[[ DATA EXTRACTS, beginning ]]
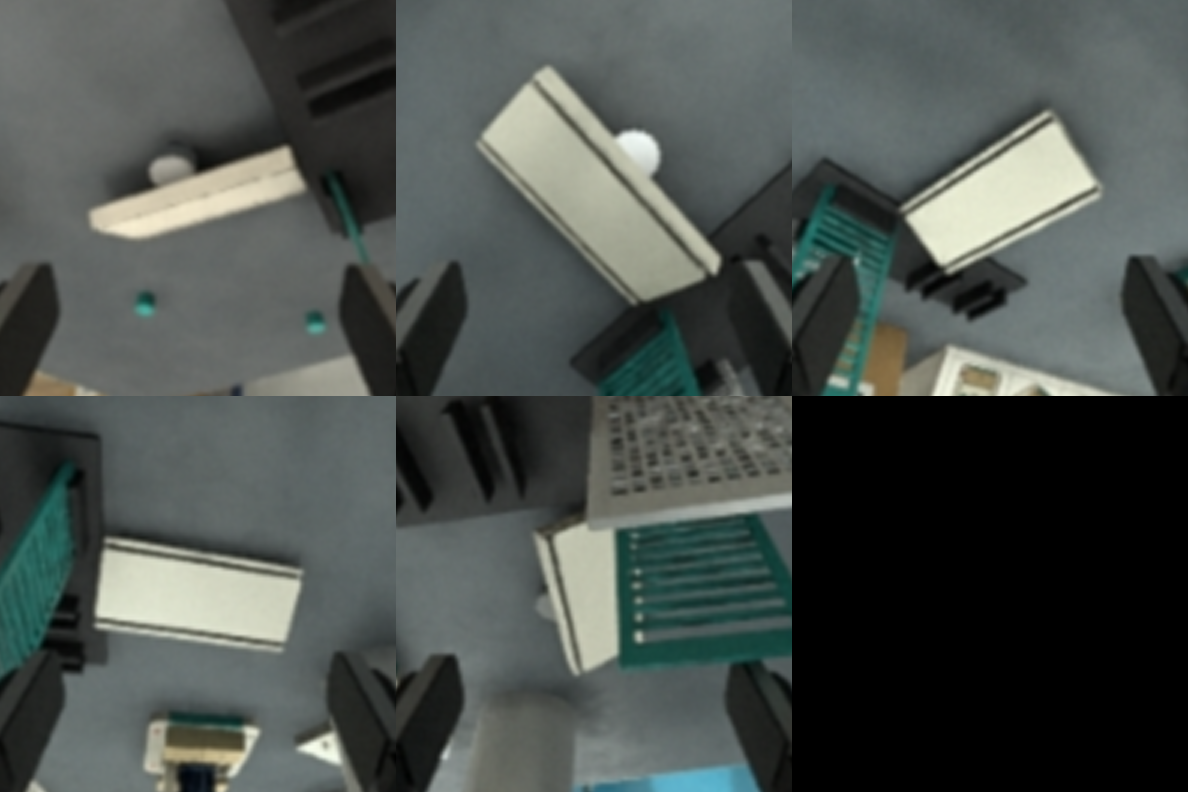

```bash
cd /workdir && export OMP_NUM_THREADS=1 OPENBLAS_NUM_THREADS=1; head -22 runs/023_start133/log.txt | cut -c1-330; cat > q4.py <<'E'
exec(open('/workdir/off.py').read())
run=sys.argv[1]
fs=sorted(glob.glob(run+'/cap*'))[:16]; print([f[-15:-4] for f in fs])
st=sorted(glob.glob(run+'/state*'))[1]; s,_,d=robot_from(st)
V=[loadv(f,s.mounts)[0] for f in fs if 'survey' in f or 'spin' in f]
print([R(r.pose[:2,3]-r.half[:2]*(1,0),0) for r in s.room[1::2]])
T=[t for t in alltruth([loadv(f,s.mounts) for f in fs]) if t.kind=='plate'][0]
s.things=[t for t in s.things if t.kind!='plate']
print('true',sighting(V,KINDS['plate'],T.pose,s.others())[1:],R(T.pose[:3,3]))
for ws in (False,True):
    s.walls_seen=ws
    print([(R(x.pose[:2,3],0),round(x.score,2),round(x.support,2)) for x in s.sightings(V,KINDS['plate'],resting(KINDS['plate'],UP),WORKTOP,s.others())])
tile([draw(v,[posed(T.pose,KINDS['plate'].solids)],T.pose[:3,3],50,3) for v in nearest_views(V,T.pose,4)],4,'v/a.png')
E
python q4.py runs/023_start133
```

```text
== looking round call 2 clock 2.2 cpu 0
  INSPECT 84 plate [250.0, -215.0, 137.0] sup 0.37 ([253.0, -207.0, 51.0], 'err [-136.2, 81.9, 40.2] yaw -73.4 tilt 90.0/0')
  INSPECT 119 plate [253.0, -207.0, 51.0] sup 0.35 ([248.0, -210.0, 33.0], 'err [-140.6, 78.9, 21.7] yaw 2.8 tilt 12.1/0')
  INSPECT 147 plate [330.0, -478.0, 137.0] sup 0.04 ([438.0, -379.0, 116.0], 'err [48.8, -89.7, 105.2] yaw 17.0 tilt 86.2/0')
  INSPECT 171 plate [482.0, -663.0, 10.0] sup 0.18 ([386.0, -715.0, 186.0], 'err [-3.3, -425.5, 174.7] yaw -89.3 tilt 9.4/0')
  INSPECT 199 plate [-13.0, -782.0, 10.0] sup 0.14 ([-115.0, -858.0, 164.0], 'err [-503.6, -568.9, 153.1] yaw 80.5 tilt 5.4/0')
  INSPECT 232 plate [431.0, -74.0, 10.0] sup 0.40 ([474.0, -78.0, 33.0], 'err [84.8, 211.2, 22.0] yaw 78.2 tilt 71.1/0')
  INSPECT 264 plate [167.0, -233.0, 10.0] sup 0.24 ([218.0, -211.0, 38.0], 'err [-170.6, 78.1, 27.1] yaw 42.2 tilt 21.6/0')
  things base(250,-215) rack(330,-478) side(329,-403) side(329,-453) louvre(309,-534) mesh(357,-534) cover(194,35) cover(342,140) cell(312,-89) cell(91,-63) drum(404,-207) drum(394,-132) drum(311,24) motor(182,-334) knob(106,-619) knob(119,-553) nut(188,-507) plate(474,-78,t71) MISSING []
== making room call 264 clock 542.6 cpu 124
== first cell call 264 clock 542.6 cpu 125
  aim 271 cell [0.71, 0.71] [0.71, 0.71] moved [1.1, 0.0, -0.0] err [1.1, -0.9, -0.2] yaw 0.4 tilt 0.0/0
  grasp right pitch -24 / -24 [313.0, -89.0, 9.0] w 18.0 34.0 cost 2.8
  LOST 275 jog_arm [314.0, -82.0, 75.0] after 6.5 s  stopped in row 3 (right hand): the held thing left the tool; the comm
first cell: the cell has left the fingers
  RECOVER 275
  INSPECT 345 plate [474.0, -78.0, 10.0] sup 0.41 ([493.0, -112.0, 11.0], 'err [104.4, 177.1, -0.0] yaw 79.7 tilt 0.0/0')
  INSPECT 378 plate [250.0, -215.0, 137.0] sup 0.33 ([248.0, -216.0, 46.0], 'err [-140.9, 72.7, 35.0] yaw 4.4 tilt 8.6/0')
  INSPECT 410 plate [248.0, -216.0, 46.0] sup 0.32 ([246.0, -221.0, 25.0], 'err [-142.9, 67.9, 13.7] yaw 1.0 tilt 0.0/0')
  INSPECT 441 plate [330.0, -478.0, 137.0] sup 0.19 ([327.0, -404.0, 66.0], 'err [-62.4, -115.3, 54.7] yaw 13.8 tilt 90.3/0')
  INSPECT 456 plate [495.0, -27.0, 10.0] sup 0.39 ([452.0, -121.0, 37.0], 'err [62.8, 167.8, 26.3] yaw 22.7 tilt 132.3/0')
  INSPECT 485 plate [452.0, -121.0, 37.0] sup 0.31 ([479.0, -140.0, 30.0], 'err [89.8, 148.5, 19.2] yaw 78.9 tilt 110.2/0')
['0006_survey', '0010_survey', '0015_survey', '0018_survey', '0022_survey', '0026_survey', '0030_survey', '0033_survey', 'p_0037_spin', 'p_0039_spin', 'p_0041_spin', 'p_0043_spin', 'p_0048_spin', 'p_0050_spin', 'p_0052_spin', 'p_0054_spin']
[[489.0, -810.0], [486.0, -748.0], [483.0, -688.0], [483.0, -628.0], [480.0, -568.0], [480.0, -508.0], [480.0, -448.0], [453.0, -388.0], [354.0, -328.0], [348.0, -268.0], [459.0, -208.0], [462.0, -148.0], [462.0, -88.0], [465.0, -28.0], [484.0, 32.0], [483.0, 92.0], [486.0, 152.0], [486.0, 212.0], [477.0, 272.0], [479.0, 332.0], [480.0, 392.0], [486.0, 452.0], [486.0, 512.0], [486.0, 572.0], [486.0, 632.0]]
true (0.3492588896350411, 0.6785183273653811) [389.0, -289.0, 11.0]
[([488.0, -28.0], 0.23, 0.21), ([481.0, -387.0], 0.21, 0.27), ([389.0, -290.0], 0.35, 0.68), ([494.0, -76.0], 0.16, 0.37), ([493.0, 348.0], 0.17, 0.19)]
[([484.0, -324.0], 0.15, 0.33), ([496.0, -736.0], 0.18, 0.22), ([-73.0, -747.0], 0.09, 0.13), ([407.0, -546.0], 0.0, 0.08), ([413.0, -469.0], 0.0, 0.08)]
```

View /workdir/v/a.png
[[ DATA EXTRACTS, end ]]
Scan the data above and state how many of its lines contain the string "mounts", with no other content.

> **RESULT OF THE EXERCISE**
2